Weary mist bewitched the farther islands;
like the memory of before folding enchantment
over stone and shore and the tide rose in waves,
never still since the beginning.

My words, sifted like grains of ocean,
settled in pages as deep as the sea bed;
I read them now and see my own hand writing;
restless weather creeping from the west,
the sudden storm, rain in spates, crowding
the cliff-faces with wild descending cloud.

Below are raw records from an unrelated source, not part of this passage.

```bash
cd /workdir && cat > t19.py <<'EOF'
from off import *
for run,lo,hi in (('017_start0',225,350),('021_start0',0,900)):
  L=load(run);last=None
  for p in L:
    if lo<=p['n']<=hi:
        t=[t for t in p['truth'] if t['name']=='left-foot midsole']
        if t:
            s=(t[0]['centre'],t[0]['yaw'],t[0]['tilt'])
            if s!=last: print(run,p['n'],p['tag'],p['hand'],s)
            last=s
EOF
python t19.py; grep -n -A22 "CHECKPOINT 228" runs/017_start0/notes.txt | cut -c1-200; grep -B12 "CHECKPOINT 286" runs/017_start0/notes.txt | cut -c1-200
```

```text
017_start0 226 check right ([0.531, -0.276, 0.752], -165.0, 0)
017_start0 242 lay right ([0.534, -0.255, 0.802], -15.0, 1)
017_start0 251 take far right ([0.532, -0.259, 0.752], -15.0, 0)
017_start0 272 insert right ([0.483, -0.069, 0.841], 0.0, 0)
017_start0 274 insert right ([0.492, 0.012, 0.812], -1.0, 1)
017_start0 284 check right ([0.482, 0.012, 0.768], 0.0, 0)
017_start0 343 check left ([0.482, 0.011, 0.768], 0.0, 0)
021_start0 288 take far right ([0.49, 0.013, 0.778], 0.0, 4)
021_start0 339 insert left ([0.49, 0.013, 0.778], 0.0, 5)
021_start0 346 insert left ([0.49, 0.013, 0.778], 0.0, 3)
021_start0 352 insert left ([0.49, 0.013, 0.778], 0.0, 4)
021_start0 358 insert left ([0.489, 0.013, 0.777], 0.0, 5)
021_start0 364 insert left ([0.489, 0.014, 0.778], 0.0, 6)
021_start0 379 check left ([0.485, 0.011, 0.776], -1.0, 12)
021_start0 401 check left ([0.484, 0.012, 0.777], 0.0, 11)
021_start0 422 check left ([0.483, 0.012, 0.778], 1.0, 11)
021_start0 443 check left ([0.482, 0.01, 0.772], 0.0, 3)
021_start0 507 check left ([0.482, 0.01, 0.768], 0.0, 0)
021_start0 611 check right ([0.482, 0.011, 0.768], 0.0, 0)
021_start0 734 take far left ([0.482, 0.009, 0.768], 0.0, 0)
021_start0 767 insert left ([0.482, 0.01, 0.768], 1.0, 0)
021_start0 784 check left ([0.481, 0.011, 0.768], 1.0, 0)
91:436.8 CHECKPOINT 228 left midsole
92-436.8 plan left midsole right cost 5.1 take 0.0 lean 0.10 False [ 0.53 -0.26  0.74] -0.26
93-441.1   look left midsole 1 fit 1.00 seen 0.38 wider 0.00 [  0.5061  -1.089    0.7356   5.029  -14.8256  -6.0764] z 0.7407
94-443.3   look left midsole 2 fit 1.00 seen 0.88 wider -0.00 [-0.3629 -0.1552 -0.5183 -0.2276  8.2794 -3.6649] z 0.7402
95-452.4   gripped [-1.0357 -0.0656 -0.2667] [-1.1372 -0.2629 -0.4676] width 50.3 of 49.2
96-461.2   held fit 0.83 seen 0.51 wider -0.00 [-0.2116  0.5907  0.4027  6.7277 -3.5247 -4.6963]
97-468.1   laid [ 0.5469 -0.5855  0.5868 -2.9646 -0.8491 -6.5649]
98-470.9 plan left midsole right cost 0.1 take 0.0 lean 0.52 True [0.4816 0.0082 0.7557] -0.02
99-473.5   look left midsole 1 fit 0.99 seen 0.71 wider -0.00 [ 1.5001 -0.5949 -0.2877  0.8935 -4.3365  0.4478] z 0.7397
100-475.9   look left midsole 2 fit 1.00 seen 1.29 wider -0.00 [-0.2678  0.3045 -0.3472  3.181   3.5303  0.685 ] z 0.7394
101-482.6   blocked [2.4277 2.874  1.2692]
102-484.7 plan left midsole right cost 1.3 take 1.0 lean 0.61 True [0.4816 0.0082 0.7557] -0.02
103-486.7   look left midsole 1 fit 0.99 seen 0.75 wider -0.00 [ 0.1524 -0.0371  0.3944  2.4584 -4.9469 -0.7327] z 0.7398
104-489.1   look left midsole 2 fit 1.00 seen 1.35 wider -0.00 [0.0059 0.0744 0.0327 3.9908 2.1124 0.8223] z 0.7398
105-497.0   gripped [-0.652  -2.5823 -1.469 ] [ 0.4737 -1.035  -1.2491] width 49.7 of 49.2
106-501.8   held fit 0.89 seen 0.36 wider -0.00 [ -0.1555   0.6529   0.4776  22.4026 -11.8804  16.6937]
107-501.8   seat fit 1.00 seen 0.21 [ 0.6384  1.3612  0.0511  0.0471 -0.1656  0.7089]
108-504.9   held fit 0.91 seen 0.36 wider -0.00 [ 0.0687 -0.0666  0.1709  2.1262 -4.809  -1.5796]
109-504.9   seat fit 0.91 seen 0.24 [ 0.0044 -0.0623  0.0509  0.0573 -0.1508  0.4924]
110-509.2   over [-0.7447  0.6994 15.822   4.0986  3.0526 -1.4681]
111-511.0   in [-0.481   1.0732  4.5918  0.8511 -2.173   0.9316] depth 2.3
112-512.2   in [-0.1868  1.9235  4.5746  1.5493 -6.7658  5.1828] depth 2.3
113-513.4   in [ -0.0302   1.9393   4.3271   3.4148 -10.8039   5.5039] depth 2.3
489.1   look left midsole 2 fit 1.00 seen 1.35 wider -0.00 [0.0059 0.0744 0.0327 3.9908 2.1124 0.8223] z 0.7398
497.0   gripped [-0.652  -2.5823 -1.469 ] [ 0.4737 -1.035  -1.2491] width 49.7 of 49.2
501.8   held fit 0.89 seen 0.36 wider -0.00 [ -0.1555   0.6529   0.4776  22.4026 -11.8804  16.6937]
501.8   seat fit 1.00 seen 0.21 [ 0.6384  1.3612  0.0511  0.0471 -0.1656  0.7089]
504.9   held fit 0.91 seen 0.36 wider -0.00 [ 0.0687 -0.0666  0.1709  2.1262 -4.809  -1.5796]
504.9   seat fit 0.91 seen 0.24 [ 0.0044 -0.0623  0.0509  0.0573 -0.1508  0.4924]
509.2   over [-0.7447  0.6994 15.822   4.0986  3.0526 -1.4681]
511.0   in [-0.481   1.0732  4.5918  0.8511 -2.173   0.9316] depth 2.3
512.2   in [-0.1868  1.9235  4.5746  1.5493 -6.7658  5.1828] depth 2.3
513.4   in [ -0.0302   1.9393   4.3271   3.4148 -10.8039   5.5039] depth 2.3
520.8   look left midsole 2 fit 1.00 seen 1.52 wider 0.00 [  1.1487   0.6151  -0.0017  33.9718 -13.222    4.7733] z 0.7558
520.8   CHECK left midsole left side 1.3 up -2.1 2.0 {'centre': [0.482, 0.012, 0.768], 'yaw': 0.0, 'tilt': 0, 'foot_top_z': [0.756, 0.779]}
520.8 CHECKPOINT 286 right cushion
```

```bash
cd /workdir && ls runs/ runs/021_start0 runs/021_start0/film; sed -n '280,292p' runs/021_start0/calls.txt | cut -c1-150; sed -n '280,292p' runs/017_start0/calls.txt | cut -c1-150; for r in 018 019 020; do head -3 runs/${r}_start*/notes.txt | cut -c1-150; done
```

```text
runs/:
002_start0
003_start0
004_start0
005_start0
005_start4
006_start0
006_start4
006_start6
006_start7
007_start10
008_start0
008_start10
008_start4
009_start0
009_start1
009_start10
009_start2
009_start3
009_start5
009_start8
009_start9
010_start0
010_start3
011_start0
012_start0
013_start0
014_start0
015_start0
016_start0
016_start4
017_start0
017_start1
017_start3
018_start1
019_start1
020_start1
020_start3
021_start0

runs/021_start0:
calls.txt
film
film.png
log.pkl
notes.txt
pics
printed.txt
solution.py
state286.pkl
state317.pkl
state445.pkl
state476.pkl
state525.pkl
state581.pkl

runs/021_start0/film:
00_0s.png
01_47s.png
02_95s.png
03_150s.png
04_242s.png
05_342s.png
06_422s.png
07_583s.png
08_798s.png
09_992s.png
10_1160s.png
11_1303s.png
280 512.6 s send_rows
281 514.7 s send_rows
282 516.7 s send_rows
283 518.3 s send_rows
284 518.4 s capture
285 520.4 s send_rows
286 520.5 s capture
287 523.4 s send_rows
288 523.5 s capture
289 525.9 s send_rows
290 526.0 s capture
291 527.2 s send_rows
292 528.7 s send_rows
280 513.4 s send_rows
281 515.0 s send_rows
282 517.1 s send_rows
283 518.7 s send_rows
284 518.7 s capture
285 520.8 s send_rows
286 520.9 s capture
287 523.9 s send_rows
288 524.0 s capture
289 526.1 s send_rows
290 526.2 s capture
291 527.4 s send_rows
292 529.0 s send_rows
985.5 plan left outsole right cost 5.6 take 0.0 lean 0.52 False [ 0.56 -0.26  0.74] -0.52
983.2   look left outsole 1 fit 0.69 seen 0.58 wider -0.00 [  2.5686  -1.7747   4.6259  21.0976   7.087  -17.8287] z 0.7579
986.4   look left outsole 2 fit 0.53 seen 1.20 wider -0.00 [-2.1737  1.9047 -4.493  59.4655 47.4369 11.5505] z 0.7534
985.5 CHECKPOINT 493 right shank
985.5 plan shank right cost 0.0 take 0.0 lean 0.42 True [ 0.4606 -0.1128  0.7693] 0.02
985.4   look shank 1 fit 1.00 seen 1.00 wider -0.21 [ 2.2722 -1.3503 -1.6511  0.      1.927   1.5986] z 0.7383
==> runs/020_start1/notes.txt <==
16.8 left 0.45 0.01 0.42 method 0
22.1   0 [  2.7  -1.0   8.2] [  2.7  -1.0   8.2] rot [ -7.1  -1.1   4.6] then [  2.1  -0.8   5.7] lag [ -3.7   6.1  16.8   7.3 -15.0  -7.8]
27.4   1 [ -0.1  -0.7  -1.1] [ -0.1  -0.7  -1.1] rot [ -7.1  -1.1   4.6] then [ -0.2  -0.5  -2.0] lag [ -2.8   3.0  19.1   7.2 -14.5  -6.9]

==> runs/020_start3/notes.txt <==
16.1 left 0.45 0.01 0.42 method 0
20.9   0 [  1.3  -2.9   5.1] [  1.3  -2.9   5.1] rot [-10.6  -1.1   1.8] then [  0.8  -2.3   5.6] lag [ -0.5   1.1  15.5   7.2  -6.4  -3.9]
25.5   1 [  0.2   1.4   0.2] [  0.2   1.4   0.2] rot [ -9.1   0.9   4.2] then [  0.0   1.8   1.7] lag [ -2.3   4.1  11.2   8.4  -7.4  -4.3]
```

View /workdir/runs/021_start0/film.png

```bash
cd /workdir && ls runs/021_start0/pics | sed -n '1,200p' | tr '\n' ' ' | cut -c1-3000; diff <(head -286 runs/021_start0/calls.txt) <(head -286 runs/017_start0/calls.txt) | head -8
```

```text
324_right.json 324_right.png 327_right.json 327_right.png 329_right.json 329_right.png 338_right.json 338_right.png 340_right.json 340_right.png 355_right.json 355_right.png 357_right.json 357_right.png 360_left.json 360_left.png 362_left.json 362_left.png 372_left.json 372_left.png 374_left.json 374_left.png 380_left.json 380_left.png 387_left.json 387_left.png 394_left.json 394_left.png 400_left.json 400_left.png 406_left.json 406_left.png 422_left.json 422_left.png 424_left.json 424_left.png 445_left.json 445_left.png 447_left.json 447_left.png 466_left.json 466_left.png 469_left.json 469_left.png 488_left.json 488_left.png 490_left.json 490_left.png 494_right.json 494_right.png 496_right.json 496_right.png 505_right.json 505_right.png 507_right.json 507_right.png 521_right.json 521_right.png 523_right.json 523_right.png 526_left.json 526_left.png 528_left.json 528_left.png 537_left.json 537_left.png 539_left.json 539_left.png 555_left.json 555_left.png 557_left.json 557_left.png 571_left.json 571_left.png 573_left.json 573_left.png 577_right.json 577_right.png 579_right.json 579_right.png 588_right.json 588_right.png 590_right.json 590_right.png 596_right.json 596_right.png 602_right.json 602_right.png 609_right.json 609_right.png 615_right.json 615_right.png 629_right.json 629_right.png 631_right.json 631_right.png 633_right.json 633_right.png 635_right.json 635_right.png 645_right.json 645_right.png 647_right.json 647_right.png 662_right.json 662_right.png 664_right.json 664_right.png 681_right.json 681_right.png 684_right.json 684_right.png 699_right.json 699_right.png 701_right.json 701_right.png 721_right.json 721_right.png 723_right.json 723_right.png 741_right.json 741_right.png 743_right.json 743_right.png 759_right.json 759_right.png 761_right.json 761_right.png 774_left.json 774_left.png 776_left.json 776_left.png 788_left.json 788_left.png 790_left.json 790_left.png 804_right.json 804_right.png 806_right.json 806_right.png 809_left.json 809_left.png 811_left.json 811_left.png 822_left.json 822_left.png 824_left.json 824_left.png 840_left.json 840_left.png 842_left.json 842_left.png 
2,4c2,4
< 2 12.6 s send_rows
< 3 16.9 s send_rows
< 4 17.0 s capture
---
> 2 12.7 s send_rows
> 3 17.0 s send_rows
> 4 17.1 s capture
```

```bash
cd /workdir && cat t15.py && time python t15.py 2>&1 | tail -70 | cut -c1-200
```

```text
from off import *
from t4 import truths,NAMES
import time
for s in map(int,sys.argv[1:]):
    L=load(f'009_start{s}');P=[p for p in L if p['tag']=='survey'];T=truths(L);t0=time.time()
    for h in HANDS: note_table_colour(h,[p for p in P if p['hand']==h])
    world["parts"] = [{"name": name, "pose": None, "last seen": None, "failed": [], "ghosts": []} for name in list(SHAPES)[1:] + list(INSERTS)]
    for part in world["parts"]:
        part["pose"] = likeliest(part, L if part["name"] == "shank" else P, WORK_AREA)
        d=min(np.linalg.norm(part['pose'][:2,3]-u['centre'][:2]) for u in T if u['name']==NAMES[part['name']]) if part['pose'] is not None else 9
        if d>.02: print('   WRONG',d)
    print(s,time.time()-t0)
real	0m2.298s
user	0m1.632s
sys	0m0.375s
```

The only land between home and here was
the pale rise of Leodhais and these dark shapes,
a Fata Morgana bending in the heat-haze,
the torn and shifting shards of Tìr nan Og.

There, reckless upon the seabirds, time,
out of season and impetuous in its arrival,
chased the rock ledges with unkind anger,
cut into them with its eternity of knives,
spat out its rage against birth and death, railed
at the young who dared to leave their nests,
railed at all birdkind for bringing its fledglings
to the dim edge of summer and take flight.

Across the Minch, still the Blue Men waited,
their impatience wrapped in cunning, wrath held back
for the crews of those black craft whose curved hulls
lulled the sea-ways to spare their passage.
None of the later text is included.